Verwendung nach Anspruch 14, wobei das Lipid Cholesterol, Triglycerid, Cholesterylester oder Phosphatidylcholin ist.
Verwendung einer therapeutisch wirksamen Menge eines Inhibitors des mikrosomalen Triglyceridtransferproteins oder des DNA-Moleküls nach Anspruch 3(a), der (das) die Menge oder Aktivität des mikrosomalen Triglyceridtransferproteins vermindert, oder eines Nucleinsäuremoleküls nach einem der Ansprüche 1 bis 3 oder der Untereinheit mit hohem Molekulargewicht des mikrosomalen Triglyceridtransferproteins zur Herstellung eines Arzneimittels zur Verhinderung oder Behandlung von Pancreatitis in einer Säugerspezies.
Verwendung einer therapeutisch wirksamen Menge eines Inhibitors des mikrosomalen Triglyceridtransferproteins oder des DNA-Moleküls nach Anspruch 3(a), der (das) die Menge oder Aktivität des mikrosomalen Triglyceridtransferproteins vermindert, oder eines Nucleinsäuremoleküls nach einem der Ansprüche 1 bis 3 oder der Untereinheit mit hohem Molekulargewicht des mikrosomalen Triglyceridtransferproteins zur Herstellung eines Arzneimittels zur Verhinderung oder Behandlung von Obesität in einer Säugerspezies.
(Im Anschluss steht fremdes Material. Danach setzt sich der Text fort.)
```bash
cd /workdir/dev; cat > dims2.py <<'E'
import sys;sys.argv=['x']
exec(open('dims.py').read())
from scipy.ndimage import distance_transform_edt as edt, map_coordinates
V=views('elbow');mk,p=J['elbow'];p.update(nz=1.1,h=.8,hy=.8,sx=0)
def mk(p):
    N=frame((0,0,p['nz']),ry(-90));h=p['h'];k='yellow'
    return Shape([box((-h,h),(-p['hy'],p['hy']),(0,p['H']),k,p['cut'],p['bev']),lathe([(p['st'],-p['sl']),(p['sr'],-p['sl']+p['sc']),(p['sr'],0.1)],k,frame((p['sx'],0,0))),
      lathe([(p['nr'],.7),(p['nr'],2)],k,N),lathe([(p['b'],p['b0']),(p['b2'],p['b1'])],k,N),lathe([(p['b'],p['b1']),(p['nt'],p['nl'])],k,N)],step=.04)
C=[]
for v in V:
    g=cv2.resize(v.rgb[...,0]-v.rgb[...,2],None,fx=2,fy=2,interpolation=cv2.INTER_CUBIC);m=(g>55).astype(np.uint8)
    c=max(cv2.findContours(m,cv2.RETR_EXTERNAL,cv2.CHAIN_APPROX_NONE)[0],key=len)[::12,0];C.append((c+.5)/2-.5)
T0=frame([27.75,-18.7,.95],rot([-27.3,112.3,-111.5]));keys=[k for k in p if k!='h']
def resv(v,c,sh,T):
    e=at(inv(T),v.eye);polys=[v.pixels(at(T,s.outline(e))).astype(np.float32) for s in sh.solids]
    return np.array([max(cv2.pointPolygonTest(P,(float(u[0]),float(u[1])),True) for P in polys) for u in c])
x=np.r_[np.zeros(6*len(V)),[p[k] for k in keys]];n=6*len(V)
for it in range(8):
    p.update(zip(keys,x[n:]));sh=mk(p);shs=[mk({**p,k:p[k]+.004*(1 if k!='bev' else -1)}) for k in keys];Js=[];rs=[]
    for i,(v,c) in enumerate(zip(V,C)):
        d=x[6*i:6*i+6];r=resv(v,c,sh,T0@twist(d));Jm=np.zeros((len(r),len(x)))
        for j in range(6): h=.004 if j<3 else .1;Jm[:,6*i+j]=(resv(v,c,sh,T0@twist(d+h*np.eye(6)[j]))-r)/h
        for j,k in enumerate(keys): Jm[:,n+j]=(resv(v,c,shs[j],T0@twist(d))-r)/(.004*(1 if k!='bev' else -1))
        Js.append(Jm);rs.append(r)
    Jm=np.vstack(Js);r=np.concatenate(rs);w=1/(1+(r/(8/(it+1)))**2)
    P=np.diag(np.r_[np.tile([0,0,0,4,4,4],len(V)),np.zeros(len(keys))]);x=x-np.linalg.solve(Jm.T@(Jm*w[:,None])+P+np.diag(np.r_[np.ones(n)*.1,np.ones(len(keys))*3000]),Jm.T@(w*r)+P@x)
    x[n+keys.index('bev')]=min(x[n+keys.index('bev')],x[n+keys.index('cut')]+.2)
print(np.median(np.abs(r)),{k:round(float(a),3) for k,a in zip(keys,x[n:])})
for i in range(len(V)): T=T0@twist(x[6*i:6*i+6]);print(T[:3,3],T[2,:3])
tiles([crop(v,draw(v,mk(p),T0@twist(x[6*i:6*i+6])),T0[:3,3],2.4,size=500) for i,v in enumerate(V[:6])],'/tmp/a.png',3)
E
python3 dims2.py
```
Verfahren zur Herstellung eines Nucleinsäuremoleküls oder eines DNA-Moleküls nach einem der Ansprüche 1 bis 3 oder 11, umfassend die Verwendung einer der folgenden im Stand der Technik bekannten Methoden: (a) Durchmustern einer genomischen oder cDNA-Bibliothek nach der betreffenden DNA-Sequenz und Isolieren dieser DNA-Sequenz; oder (b) chemische Synthese der DNA-Sequenz; oder (c) Synthese der DNA-Sequenz durch die Polymerasekettenreaktion (PCR).
Verfahren zur Herstellung des Arzneimittels nach Anspruch 12, umfassend die Kombination des Nucleinsäuremoleküls oder des Proteins mit dem pharmazeutisch verträglichen Träger.